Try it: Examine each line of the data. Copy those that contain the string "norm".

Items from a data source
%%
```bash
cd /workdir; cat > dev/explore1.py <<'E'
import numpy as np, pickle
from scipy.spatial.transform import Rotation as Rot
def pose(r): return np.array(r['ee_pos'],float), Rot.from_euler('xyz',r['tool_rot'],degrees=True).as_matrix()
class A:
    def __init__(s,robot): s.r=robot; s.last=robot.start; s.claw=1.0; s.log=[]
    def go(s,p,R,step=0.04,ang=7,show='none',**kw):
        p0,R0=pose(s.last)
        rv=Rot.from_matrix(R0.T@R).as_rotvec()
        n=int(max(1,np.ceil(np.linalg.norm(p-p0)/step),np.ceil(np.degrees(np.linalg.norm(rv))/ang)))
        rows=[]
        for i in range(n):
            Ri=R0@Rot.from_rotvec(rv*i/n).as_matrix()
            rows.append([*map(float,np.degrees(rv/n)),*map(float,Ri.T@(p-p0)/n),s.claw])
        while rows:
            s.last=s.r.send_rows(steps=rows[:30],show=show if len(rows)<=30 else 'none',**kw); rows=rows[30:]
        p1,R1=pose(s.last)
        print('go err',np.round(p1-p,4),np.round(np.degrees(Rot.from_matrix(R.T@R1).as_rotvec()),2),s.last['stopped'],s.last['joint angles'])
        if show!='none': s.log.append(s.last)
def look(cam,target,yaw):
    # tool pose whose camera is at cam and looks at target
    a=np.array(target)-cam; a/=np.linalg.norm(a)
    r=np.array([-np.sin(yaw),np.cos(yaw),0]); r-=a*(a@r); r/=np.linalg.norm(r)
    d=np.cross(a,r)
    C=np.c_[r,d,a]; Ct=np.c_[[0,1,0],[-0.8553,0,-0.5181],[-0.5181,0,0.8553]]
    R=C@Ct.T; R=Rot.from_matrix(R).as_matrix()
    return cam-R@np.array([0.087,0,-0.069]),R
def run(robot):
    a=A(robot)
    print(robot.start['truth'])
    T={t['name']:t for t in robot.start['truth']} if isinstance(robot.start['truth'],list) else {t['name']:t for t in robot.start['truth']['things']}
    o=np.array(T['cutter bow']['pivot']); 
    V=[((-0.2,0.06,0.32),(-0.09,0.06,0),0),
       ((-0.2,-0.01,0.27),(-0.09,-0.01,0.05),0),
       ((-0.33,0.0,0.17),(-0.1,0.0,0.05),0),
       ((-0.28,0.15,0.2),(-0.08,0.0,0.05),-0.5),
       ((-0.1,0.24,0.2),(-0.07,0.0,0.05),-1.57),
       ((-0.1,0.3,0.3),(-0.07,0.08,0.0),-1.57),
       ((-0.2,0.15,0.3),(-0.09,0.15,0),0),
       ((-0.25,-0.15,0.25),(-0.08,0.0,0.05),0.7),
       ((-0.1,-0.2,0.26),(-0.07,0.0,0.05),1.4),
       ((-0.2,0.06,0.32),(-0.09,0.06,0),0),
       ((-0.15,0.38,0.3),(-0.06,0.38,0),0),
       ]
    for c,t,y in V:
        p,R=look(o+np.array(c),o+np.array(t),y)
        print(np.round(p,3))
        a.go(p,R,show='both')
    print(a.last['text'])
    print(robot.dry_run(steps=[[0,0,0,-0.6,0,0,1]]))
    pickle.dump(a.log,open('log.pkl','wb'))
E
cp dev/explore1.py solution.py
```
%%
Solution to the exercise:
        n=int(max(1,np.ceil(np.linalg.norm(p-p0)/step),np.ceil(np.degrees(np.linalg.norm(rv))/ang)))
    a=np.array(target)-cam; a/=np.linalg.norm(a)
    r=np.array([-np.sin(yaw),np.cos(yaw),0]); r-=a*(a@r); r/=np.linalg.norm(r)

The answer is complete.